Following the College screening of “I’m Not Racist…Am I?” The College Voice has teamed up with Conn Alumna, Liza Talusan ’97, to develop a regular column that explores different methods of effective communication. The advice will hopefully range from ways to check body language and tone of voice, to how to stay calm in a situation where you or another participant feels attacked. In addition, there will also be weekly questions posed within the column to spark conversations. In order to have productive conversations, it is equally as important to not only consider what we are discussing, but the manner in which we go about approaching one another on an individual level.
Okay, so what does that mean? In moments when people are getting defensive or lashing out or being obstructive, I always ask that person (or audience) “What would it mean if it were true?”
To frame the purpose of this question, I will use an example taken from the post-screening discussions of “I’m Not Racist…Am I?” during which junior Jazmín Castillo took a stand in response to unfair treatment she faced from a professor rooted in racial bias that eventually led to her changing her major completely. She went further to elaborate on the feeling of isolation that her and her peers face as students labeled as “minority.”
“We only have each other as students to lean on for support,” she said in closing.
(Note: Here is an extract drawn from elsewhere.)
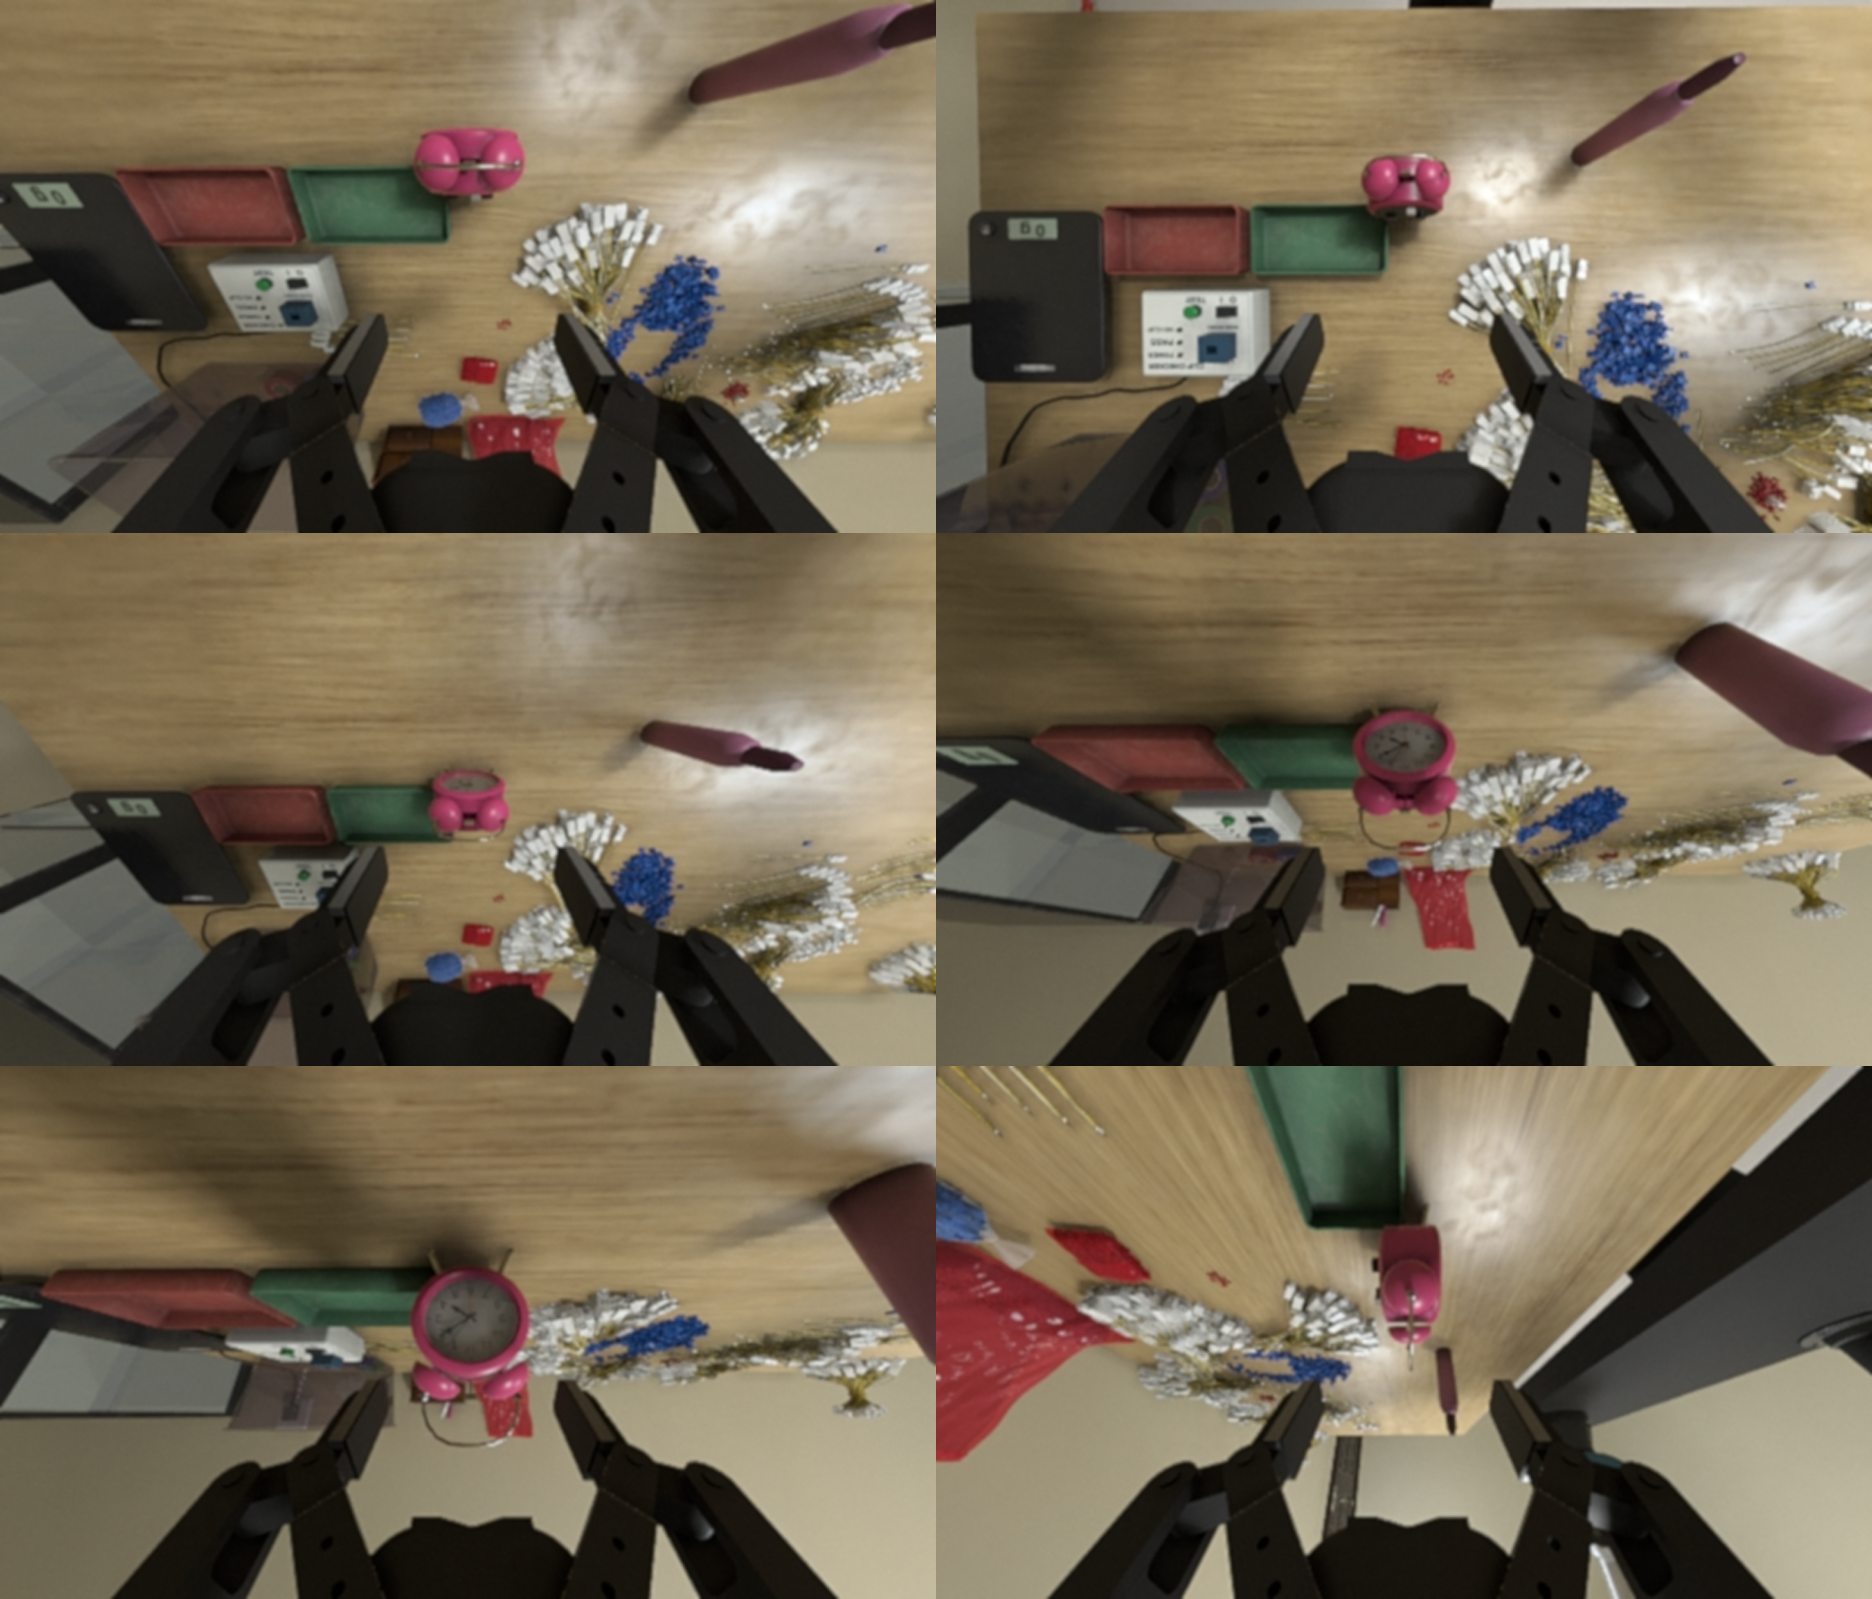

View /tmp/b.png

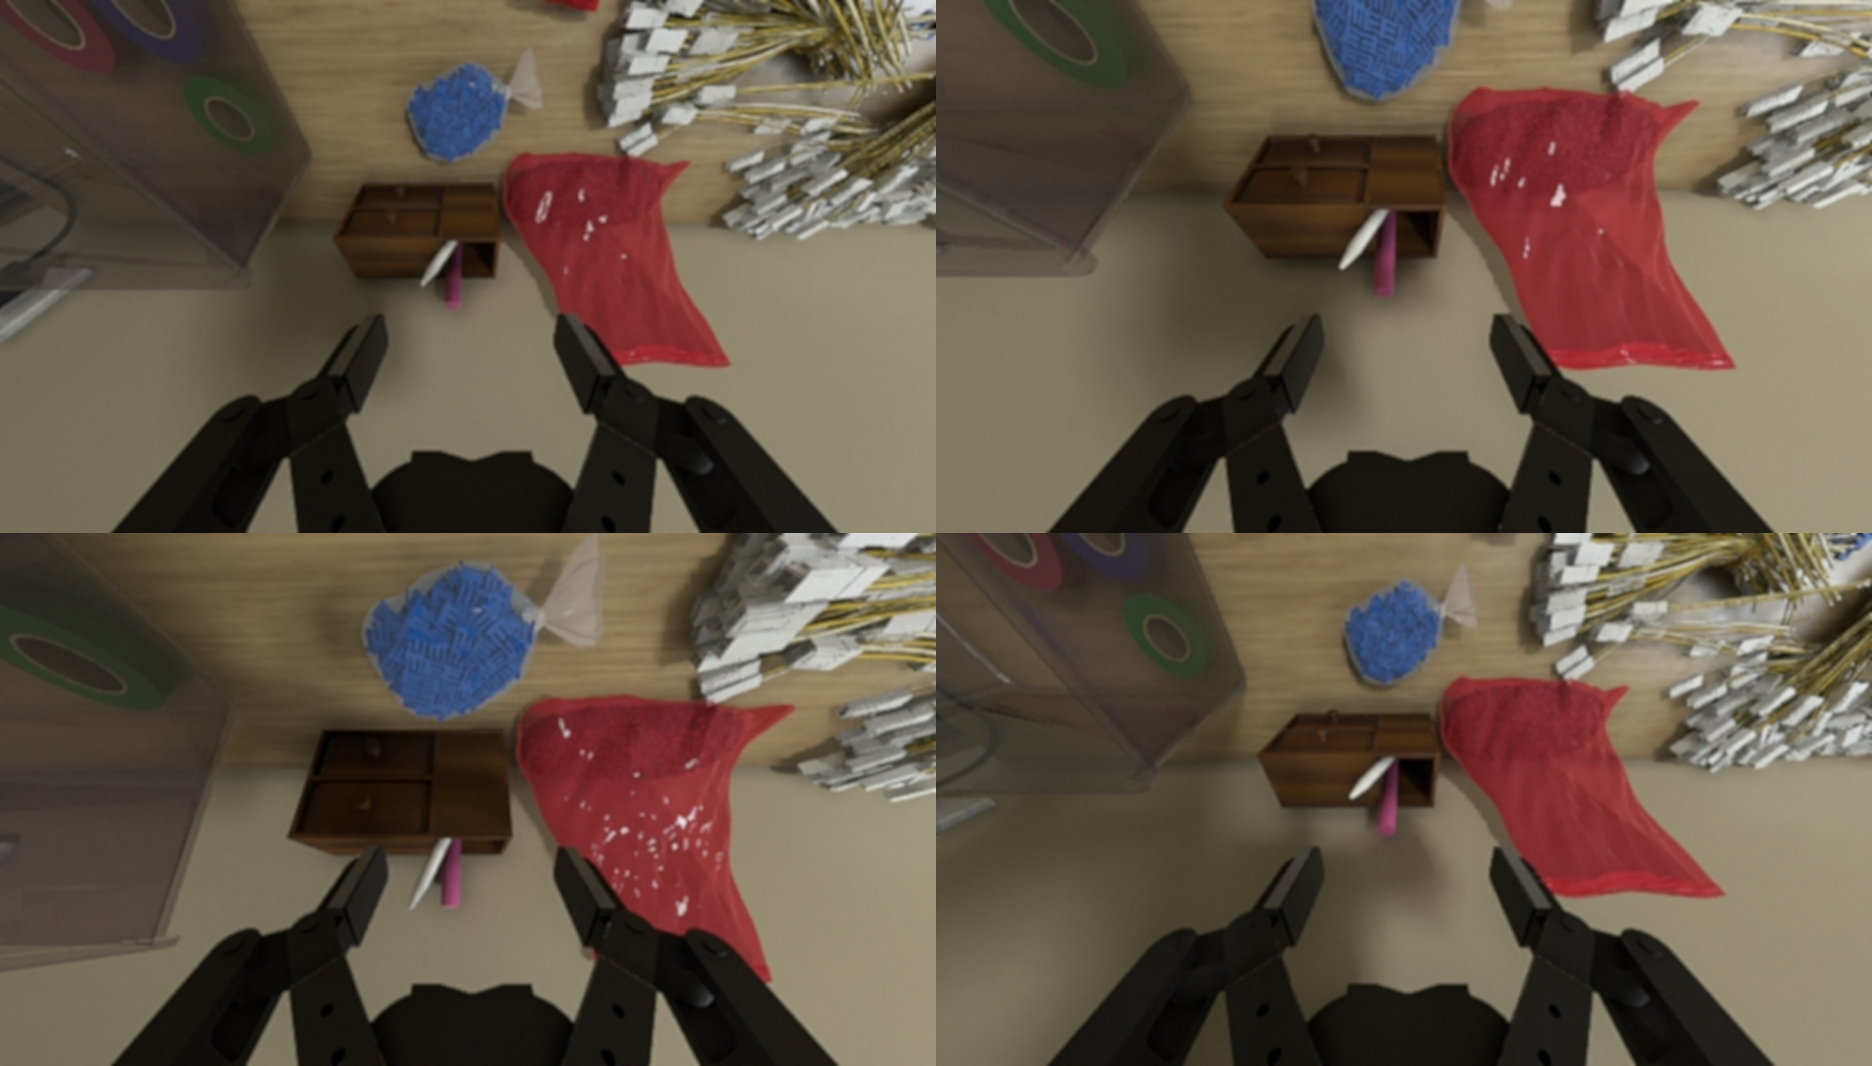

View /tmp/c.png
I imagine there were some very Conn loving people who were thinking, “What, that doesn’t happen” or “No way, she must have done something wrong” — essentially delegitimizing her claims on the grounds of discomfort.
So, the challenge is then, “What would it mean if it were true?”
“What would it mean if a student or your peer had to change her major because she was afraid of her professor’s retaliation?” What would that mean? It would mean that our College has professors that aren’t treating people fairly. It would mean that I (as a Conn loving student) am blind to a side of Conn that I never knew about. It would mean that I love a school in which people that I sit next to are being treated unfairly.
And, so if I knew this information and I did nothing, then what would that say about me?
By doing this, those in conversation must move away from making prejudiced assumptions—from painting a fellow member of the community as an “other” — about the people they are talking to. It moves beyond “This is uncomfortable to hear” to “How can I help fix this?”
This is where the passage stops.